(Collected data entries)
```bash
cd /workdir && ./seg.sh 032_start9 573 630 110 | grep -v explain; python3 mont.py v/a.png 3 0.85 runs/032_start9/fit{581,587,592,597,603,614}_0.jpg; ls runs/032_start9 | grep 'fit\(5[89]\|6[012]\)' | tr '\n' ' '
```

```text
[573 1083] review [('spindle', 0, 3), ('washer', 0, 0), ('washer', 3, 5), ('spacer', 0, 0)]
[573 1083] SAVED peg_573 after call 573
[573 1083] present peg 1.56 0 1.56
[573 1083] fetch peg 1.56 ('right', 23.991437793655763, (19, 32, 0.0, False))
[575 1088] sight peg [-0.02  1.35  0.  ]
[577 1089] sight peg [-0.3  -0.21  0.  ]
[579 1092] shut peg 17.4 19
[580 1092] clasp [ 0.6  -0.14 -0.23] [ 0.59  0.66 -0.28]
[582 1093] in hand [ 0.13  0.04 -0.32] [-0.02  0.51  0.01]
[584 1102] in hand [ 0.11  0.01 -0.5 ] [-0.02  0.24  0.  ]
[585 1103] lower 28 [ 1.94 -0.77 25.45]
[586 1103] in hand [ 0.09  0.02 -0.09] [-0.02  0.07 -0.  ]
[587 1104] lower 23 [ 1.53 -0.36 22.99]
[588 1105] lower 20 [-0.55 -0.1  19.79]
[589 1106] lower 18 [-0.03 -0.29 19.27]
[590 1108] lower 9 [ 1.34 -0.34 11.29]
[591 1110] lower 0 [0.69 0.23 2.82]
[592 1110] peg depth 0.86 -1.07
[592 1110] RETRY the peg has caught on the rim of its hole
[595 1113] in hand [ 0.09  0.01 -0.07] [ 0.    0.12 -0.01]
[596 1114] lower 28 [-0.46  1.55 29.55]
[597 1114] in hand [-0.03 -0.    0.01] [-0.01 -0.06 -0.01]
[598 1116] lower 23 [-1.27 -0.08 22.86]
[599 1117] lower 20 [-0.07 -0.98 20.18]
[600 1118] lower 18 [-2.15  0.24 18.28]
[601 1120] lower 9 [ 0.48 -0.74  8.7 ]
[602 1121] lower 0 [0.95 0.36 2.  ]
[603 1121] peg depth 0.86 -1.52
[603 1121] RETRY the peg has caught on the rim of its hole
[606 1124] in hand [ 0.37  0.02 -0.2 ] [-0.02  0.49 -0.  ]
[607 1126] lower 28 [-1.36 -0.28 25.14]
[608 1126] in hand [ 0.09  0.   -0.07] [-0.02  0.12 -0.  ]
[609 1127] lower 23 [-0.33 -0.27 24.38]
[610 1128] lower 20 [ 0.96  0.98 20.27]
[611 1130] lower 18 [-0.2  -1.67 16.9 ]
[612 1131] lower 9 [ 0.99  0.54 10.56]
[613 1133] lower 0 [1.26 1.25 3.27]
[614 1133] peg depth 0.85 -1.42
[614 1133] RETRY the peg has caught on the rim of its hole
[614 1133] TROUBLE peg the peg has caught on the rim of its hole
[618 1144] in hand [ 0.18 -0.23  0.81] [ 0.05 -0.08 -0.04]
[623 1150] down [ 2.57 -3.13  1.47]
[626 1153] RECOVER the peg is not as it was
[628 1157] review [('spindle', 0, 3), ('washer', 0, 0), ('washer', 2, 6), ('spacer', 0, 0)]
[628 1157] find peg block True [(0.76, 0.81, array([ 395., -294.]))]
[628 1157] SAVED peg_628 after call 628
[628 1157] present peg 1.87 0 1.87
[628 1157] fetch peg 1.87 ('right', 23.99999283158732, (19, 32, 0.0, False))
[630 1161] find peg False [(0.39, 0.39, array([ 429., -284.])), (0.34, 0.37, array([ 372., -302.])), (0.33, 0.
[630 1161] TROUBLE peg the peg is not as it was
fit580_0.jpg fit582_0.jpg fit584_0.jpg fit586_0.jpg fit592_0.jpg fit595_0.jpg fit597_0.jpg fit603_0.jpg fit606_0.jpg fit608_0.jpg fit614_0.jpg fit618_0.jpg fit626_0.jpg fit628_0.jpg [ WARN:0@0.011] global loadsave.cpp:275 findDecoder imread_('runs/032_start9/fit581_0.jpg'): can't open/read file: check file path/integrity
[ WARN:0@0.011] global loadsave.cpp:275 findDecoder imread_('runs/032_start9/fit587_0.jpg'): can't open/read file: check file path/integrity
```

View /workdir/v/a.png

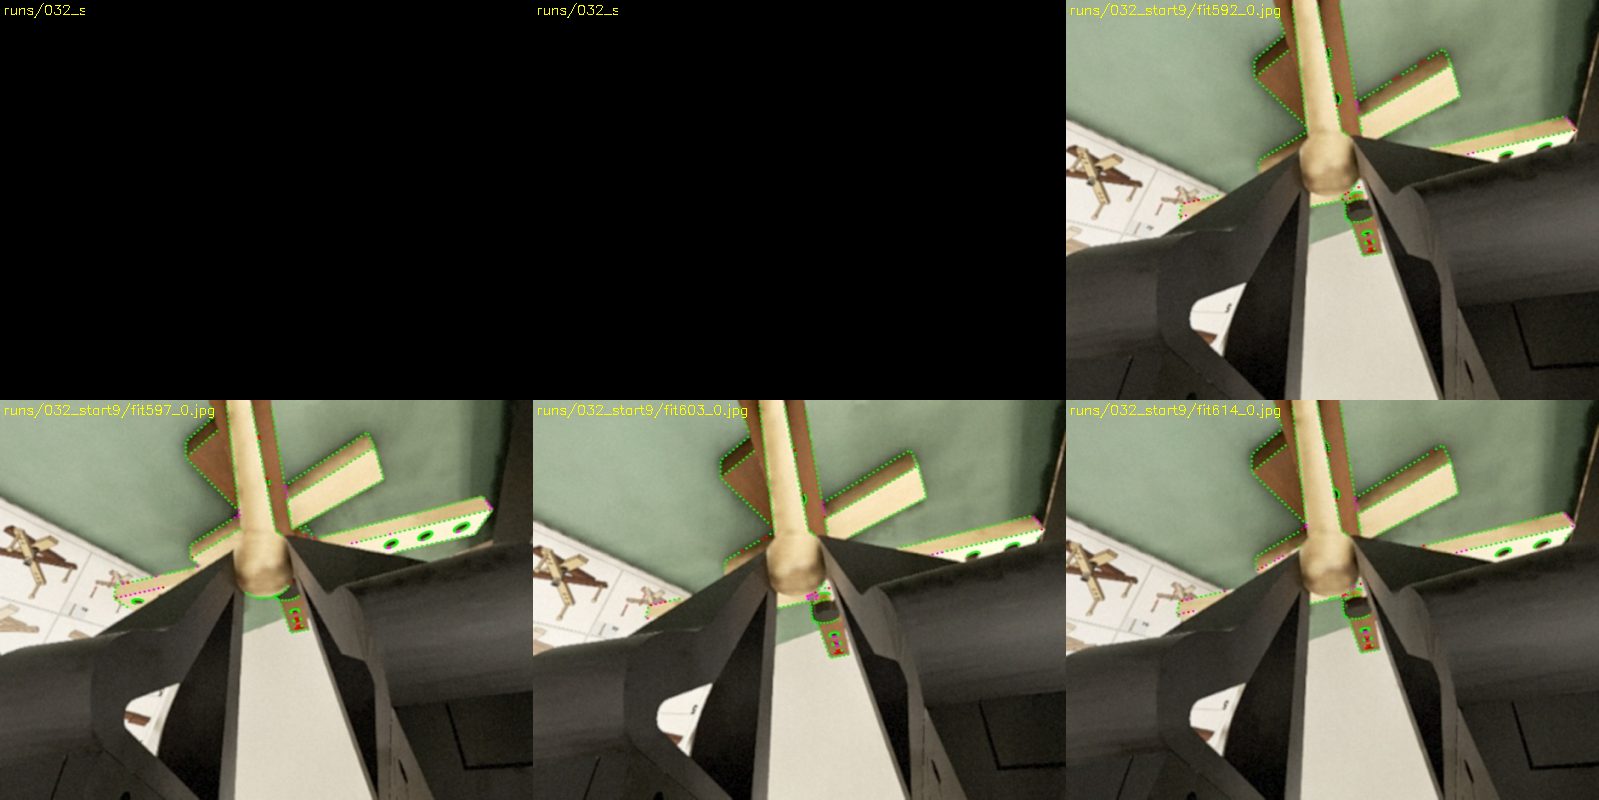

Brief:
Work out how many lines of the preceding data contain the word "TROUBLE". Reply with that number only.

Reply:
2